É provável que a raiva dos ricos e das injustiças da nossa sociedade levaram o Funkero e seus "parças" a compor e divulgar este hino.

ODOR DESAGRADÁVEL

A ideia de que a burguesia fede (título) nos remete a um axioma metafórico que sugere a falsa moral e sujeira das ações daquela classe. A cada verso seguinte - e são muitos - a crítica expande-se e demonstra as desigualdades que os anteparos dos ricos proporcionam. Adicionalmente, podemos perceber que os ricos se apresentam como gente de bem mas que são ruins nos seus objetivos. Enfim, tudo fede quando a burguesia se põe a defender seus privilégios e abaixar as calças para as oligarquias.

Funkero tenta dar declarações fortes, fortalecendo sua recusa em aceitar a opressão que a burguesia impinge ao povão. Contudo, as massas(3) estão, cada vez mais, seguindo o que a sociedade digital determina. Para cada dez influenciadores que saem do gueto ou da favela, nove passam a atuar como os pequenos burgueses.

Embora a letra tente lembrar que a marginalização dos pobres pela sociedade não é apenas injusta e cruel, a realidade é outra para os alpinistas. O desenvolvimento de seus talentos e potenciais contribuições, como na canção, sofrerão com os filtros e bolhas. Mesmo que a riqueza e posses materiais de muitos tenham poder, sempre terão alguma contaminação e fedor. E, surpreendentemente, a luta continuará, entre burguês e burguês, com os ricos balançando suas joias e o povo pagando nas "Bets".

BURGUÊS X BURGUÊS

Escrevi, anteriormente, sobre a história do burguês x burguês(4) e como as pessoas veem, falsamente, esta briga.

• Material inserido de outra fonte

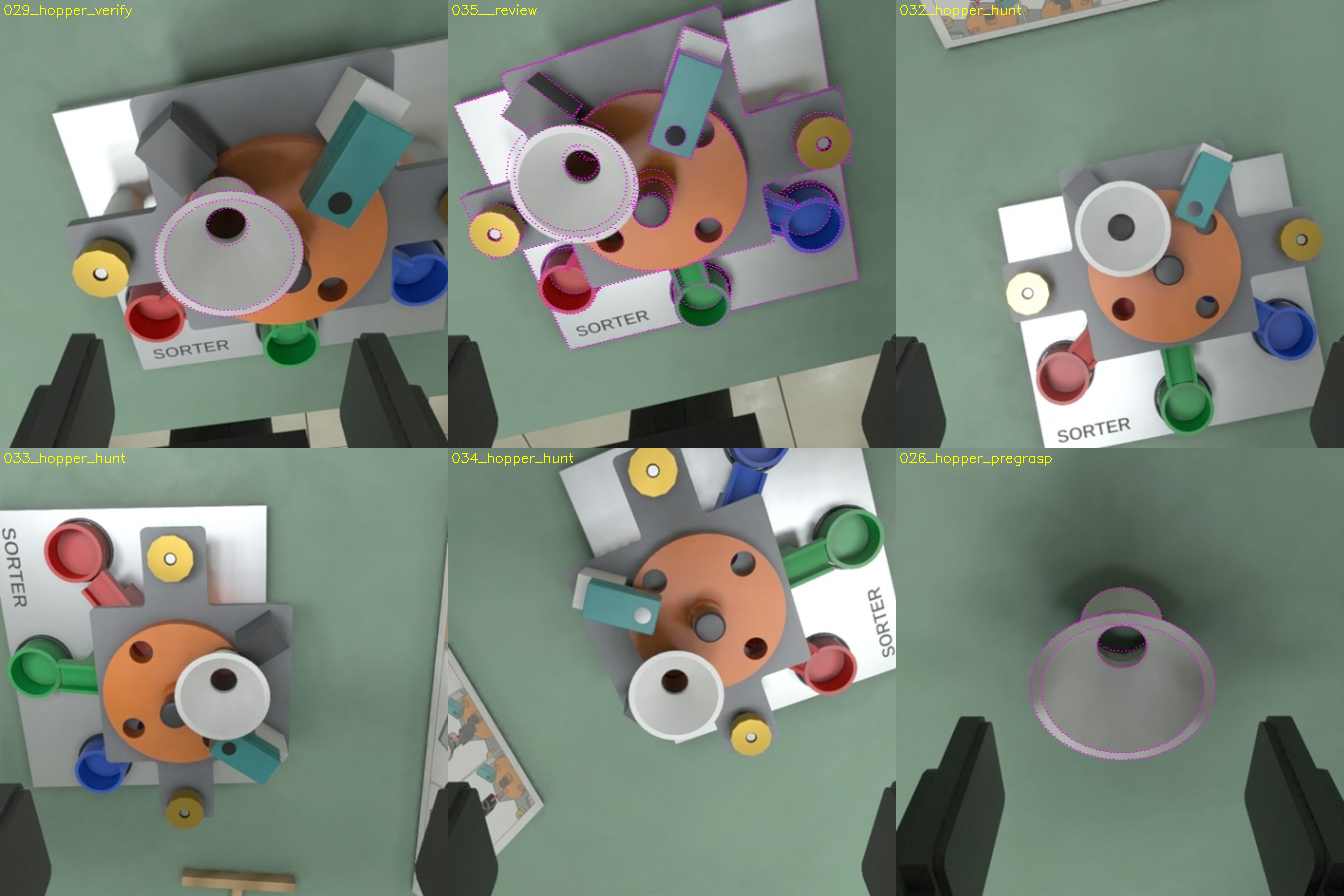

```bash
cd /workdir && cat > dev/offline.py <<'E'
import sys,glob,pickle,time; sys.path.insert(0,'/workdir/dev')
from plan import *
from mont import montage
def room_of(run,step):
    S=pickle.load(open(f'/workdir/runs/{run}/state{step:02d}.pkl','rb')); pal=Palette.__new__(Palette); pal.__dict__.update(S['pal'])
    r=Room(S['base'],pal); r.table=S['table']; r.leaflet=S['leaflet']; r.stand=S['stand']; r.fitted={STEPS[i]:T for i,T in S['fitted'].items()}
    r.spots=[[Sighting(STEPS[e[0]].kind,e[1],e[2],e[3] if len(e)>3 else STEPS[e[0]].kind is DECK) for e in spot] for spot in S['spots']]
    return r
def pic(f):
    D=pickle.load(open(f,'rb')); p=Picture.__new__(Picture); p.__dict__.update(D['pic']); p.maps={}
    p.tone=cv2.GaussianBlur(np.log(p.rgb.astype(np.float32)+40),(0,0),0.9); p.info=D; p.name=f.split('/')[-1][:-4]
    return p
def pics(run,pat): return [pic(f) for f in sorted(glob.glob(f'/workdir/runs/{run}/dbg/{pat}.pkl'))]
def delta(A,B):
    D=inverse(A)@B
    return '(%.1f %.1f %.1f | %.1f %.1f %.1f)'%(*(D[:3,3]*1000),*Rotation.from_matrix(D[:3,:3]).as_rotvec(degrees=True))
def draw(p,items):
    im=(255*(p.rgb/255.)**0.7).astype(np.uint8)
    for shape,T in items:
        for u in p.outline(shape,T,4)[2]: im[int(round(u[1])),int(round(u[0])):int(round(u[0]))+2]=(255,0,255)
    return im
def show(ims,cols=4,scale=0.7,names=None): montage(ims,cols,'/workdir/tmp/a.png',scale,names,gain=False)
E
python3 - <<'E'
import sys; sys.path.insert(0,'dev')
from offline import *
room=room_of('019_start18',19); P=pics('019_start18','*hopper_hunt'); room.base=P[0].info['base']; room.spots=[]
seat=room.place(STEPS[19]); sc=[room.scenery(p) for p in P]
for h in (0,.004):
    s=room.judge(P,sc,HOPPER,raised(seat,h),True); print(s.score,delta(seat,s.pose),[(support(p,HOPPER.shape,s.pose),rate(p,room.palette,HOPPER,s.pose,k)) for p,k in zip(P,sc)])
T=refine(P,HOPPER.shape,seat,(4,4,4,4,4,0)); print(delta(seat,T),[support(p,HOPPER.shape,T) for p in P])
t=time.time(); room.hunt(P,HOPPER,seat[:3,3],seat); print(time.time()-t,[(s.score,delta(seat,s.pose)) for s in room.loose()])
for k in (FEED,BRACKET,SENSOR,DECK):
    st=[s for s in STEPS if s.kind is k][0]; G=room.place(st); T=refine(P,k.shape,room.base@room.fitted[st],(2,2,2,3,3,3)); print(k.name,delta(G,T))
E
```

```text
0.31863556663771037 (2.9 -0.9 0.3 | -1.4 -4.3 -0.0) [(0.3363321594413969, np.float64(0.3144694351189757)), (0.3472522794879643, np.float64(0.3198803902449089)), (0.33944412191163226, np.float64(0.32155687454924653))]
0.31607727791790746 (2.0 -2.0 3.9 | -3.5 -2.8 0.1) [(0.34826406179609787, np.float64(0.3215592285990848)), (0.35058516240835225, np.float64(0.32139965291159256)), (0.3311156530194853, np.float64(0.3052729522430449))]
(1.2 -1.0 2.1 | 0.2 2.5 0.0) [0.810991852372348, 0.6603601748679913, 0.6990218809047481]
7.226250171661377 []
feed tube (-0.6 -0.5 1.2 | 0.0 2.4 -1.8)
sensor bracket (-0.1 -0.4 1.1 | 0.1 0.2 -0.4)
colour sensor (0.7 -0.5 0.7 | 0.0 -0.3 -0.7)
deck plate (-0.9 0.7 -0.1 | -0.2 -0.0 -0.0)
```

Seja na música do Cazuza ou do Funkero, temos a representação do que deveria ser uma sociedade consciente. Ou seja, uma sociedade com pessoas que confrontam as desigualdades que a burguesia impõe, independentemente de quem somos. As letras dissecam e criticam a hipocrisia, a corrupção e a indiferença da classe dominante e de seus vassalos. Por outro lado, ao mesmo tempo, defendem a educação, o pensamento crítico e a justiça social, inexistentes ou mínimos nas redes sociais.

Através de imagens poéticas e numa linguagem forte da poesia, as músicas, neste caso, chamam à ação contra as estruturas opressivas.

Cada estrofe ou trecho é um depoimento de como a burguesia com seus dogmas advém da exploração do homem e da corrupção.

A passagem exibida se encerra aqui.